Notes on Statistical Inference : Hypothesis Testing and t-tests

These are my notes on the Statistical Inference course (2th part) : Hypothesis Testing and t-tests

CLT : Central Limit Theorem¶

The Central Limit Theorem states that the distribution of sample statistics (e.g. mean) is approximatively normal, regardless of the underlying distribution, with mean = \(\mu\) and variance = \(\sigma^2\)

\(\bar{X} \sim N(mean = \mu, sd = \frac{\sigma}{\sqrt{n}})\)

Conditions for CLT:

• Independence : The sampled observations must be independent
  • random sample / assignment
  • if sampling without replacement, n < 10 % of population
• Sample Size / skew :
  • population should be normal
  • if not sample size should be large (rule of thumb > 30)

Confidence Interval¶

A confidence interval gives an estimated range of values which is likely to include an unknown population parameter, the estimated range being calculated from a given set of sample data (the interval is a random observed variable depending on the sample).

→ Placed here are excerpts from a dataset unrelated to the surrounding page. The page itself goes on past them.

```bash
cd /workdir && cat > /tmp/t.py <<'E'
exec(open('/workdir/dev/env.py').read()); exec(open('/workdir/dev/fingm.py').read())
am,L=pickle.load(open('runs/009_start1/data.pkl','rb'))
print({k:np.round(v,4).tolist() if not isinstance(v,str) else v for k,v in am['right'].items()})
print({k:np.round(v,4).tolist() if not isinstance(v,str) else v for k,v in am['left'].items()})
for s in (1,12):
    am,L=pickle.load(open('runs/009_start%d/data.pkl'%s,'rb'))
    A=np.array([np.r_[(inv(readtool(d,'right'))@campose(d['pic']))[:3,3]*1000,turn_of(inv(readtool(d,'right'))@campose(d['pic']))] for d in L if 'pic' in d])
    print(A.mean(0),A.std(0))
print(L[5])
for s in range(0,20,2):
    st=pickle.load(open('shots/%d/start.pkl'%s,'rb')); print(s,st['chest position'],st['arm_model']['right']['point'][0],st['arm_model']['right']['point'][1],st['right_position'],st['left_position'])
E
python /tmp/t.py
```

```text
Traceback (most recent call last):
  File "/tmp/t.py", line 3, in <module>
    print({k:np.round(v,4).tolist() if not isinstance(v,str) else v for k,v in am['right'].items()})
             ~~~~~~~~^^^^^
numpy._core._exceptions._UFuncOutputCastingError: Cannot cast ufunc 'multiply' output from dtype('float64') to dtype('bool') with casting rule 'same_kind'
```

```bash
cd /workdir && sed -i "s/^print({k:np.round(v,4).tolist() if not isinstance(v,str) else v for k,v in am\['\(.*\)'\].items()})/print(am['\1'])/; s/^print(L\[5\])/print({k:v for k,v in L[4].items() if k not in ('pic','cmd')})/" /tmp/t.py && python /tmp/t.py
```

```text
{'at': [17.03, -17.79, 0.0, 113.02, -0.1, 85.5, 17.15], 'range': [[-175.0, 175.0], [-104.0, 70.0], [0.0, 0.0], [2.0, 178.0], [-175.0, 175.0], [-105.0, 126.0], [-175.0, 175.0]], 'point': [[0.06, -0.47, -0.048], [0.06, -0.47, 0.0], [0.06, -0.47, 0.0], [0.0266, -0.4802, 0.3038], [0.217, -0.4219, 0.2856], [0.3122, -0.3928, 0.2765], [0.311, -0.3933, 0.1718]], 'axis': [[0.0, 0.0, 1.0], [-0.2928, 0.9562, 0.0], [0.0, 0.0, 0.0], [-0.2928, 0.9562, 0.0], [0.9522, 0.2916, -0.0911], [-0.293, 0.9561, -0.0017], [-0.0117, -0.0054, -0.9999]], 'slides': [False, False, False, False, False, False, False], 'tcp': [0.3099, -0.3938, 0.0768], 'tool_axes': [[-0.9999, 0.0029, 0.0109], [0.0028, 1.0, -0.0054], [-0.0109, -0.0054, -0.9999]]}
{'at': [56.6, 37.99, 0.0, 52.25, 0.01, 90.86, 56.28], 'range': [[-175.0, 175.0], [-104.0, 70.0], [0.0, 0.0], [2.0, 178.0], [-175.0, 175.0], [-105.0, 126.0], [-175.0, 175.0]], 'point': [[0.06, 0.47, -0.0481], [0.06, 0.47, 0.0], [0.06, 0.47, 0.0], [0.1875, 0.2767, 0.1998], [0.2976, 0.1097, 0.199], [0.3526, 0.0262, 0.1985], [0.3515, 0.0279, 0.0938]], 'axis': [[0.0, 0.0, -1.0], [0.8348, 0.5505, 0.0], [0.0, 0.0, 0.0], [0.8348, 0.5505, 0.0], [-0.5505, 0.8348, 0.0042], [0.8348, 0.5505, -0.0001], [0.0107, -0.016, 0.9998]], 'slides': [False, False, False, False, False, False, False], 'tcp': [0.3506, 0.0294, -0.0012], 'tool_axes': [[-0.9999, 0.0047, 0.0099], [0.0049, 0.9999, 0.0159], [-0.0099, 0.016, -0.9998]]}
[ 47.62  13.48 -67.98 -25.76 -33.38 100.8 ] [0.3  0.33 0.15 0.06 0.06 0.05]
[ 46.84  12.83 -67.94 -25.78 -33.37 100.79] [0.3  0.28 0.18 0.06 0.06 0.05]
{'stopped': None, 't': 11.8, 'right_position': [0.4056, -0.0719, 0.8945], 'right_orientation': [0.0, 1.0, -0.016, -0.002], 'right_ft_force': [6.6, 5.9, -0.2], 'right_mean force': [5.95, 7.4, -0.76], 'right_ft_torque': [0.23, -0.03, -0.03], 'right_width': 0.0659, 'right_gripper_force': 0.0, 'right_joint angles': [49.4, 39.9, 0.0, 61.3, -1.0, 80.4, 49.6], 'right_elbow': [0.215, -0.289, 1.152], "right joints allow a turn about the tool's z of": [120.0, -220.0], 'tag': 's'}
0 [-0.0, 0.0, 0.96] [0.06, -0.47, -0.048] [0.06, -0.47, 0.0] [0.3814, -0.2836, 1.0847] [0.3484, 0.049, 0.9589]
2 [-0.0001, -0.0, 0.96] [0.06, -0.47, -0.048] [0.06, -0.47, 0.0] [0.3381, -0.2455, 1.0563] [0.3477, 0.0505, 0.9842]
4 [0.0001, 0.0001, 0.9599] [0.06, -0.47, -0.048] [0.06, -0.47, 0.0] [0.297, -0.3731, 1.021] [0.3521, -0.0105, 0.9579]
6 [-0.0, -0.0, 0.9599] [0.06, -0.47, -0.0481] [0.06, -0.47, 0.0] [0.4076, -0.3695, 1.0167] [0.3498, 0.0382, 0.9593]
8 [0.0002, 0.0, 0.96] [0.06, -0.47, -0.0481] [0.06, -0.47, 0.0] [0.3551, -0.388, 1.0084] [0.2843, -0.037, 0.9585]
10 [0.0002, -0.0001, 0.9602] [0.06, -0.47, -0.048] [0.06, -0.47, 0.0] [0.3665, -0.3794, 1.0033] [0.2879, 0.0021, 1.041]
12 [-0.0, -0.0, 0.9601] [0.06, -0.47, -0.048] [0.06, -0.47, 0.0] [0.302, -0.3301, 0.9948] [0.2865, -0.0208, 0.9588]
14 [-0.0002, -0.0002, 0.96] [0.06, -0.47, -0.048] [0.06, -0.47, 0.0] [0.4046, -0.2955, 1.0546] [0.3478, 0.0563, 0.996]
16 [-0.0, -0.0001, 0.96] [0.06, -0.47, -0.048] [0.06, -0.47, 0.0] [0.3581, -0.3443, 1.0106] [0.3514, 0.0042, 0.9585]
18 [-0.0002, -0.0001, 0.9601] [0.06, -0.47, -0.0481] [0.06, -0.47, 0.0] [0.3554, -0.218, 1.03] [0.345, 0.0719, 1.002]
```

The level \(\alpha\) of a confidence interval gives the probability that the interval produced by the method employed includes the true value of this parameter. The level of confidence is the percentage of chance the unknown parameter is contained in the interval (which would differ for each sample across repeated sampling). The confidence interval represents values for the population parameter for which the difference between this parameter and the observed estimate is not statistically significant at the \(\alpha\) level.

Let X be a random sample from a probability distribution \(\theta\), a quantity to be estimated. A confidence interval I for \(\theta\) with confidence level \(\alpha\) has the property:

\(P(\theta \in I(x)) \geq 1 - \alpha\) with P a density probability depending on theta.

Let's take the example of the estimation of the mean of a population normally distributed which is the simpleast usage of condidence interval.
The confidence interval of a sample mean \(\bar X\) from a normally distributed sample is also normally distributed (from CLT), with the same expectation \(\mu\) and a standard deviation :

\(\frac {\sigma}{\sqrt{n}}\) (the standard deviation of a dsitribution of sample means is called standard error, SE)

By standardizing \(\bar X\), we get a random variable:

\(Z = \frac {\bar X-\mu}{\sigma/\sqrt{n}}\)

Z depend on the parameter \(\mu\) to be estimated and a standard normal distribution independent of the parameter \(\mu\). We look for numbers -z and z, independent of \(\mu\) between which Z lies with a probability \(1 - \alpha\).

For a 95% of confidence, we take \(1 - \alpha\) = 0.95, so

\(\!P(-z\le Z\le z) = 1-\alpha = 0.95\)

Z follows the cumulative normal distribution (Z is standardized)

\(\Phi(z) = P(Z \le z) = 1 - \tfrac{\alpha}{2} = 0.975\)

\(\Phi(z) = \Phi^{-1}(\Phi(z)) = \Phi^{-1}(0.975) = 1.96\)

1.96 correspond to the 95% + 2.5% = 97.5% quantile of the normal distribution, according to the Z table (find 0.975 in the table and add the column header with the row header).

and

\(0.95 = 1-\alpha=P(-z \le Z \le z)=P \left(-1.96 \le \frac {\bar X-\mu}{\sigma/\sqrt{n}} \le 1.96 \right)\)

\(0.95 = P \left( \bar X - 1.96 \frac{\sigma}{\sqrt{n}} \le \mu \le \bar X + 1.96 \frac{\sigma}{\sqrt{n}}\right)\)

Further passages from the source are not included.